All’asilo del Vikingo è scoppiato il periodo degli amori.

Si lo so che alcuni bambini iniziano prima, ma intorno ai 5 anni c’è proprio una fase diversa, in cui i bambini lo fanno con un po’ più di consapevolezza. Sembra che qualcosa maturi dentro di loro, e iniziano a parlare di fidanzamenti, matrimoni e amore eterno. I bambini ci arrivano tutti, un po’ da soli, un po’ per la spinta del gruppo. I genitori invece no. Il Vikingo è uno di quelli in grado ancora di giocare con un bambino o bambina indifferentemente per tutto il giorno, e a fine giornata quando gli chiedo se si è divertito con quella bimba/o mi risponde con la faccia di chi non si è nemmeno accorto di avere un compagno di giochi. Insomma il Vikingo non ha mostrato mai in nessun momento un minimo di imbarazzo, interesse o mera curiosità per l’altro sesso, oltre al fatto che sbadiglia di fronte alle favole in cui principesse vengono salvate dai principi.

La settimana scorsa la maestra chiama GG in disparte e gli narra di una “piccola” crisi avuta dal Vikingo. Per capirci, l’intensità della crisi è stata tale che l’insegnante ha ritenuto opportuno parlarcene, perché lui normalmente ha il buon gusto di scatenare questo genere di crisi solo nell’intimità della famiglia.
Il caso: pare che J si sia innamorata di A.,l’AmichettoMio, e che gli si sia avvicinata regalandogli un fiore e prendendogli la mano. Di fronte a questo gesto pare che il Vikingo abbia tentato l’impossibile per separare i due, incluse spinte, botte, calci, e pianti. Naturalmente non c’è stato modo di farsi raccontare assolutamente nulla dal Vikingo, e non siamo riusciti a cavare un ragno dal buco ne’ con l’estorsione, ne’ con il ricatto, ne’ tantomeno con l’indifferenza (si, le abbiamo tentate tutte). Volevamo capire i termini della faccenda, per sapere cosa stesse passando per la sua testa. Perché magari non è esattamente come potrebbe sembrare a prima vista, e noi adulti tendiamo sempre a proiettare sui bambini quello che pensiamo, senza tenere conto del fatto che loro ragionano in modo totalmente diverso. Infatti, come sempre avviene con il Vikingo, dopo un paio di giorni ci ha spiegato, più o meno spontaneamente, che era infastidito dal comportamento di J, perché quando lei fa così non si riesce a giocare con l’AmichettoMio a costruire astronavi di Star Wars in santa pace.

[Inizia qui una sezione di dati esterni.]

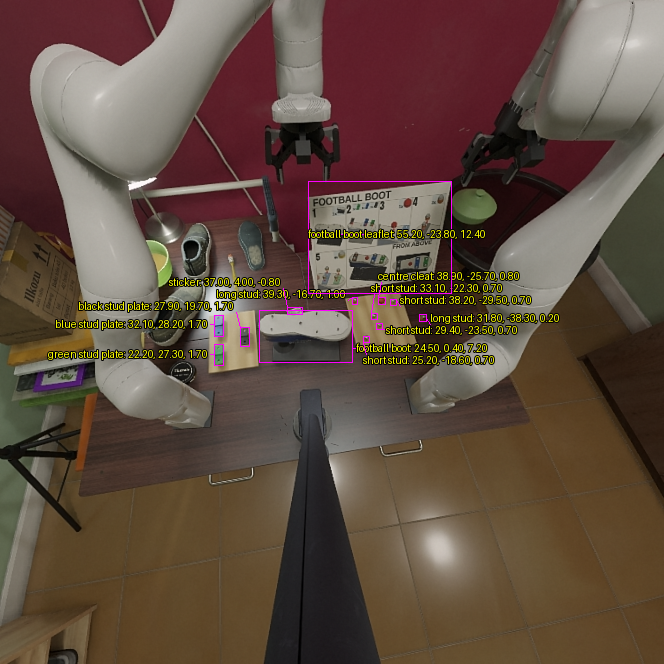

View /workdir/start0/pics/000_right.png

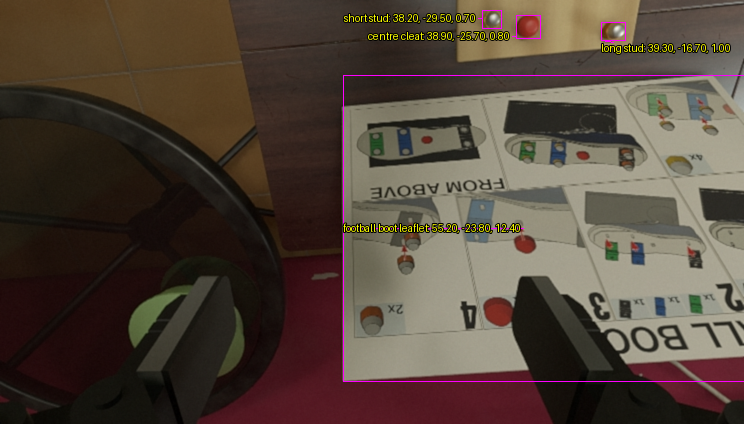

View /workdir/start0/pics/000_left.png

“Ok, allora torna tutto!” ci siamo detti. Non era un atto di gelosia nei confronti di J, quanto piuttosto nei confronti di A. Ci siamo tranquillizzati. (Che illusi, eh?)

Venerdì nuova crisi: quando GG è andato a prenderlo, il Vikingo non voleva tornare a casa, perché doveva assolutamente aspettare J. “Perché ora J. non è più innamorata di A. Ora J. è innamorata di me!” ha urlato tra un singhiozzo e l’altro, mentre il padre tentava di tirarlo via dall’asilo.
Pare che la ragazza abbia cambiato mire, o forse ha usato il vecchio trucco di mostrare interesse per il migliore amico del Vikingo per arrivare a lui?
Pare però che anche I. si sia innamorata del Vikingo. O almeno lo era venerdì, quando il Vikingo si è trovato tra due fuochi. Arrivati a lunedì la situazione sembra più tranquilla, almeno per quanto riguarda I.
Perché invece il Vikingo ha detto a GG: “papà, la sai una cosa strana? J. è innamorata di me. E io sono innamorato di lei. Ah ah ah! Che cosa buffa!

Insomma, mi sa che ci aspettano tempi duri. Anzi durissimi.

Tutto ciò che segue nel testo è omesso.